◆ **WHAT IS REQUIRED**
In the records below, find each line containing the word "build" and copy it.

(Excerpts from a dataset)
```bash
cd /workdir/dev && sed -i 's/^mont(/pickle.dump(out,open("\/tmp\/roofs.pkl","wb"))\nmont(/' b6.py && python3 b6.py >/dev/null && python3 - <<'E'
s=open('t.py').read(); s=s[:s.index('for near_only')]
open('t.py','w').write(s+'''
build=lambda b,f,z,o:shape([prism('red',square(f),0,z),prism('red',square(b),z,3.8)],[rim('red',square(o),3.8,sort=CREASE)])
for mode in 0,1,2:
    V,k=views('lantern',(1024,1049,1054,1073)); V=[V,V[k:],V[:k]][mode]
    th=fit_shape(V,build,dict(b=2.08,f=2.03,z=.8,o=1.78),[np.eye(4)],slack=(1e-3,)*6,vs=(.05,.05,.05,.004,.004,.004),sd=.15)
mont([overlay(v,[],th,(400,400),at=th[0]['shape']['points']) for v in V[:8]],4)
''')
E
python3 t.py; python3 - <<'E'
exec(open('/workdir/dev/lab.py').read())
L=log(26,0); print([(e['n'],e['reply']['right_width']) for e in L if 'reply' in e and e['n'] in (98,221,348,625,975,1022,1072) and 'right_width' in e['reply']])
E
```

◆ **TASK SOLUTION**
build=lambda b,f,z,o:shape([prism('red',square(f),0,z),prism('red',square(b),z,3.8)],[rim('red',square(o),3.8,sort=CREASE)])
    th=fit_shape(V,build,dict(b=2.08,f=2.03,z=.8,o=1.78),[np.eye(4)],slack=(1e-3,)*6,vs=(.05,.05,.05,.004,.004,.004),sd=.15)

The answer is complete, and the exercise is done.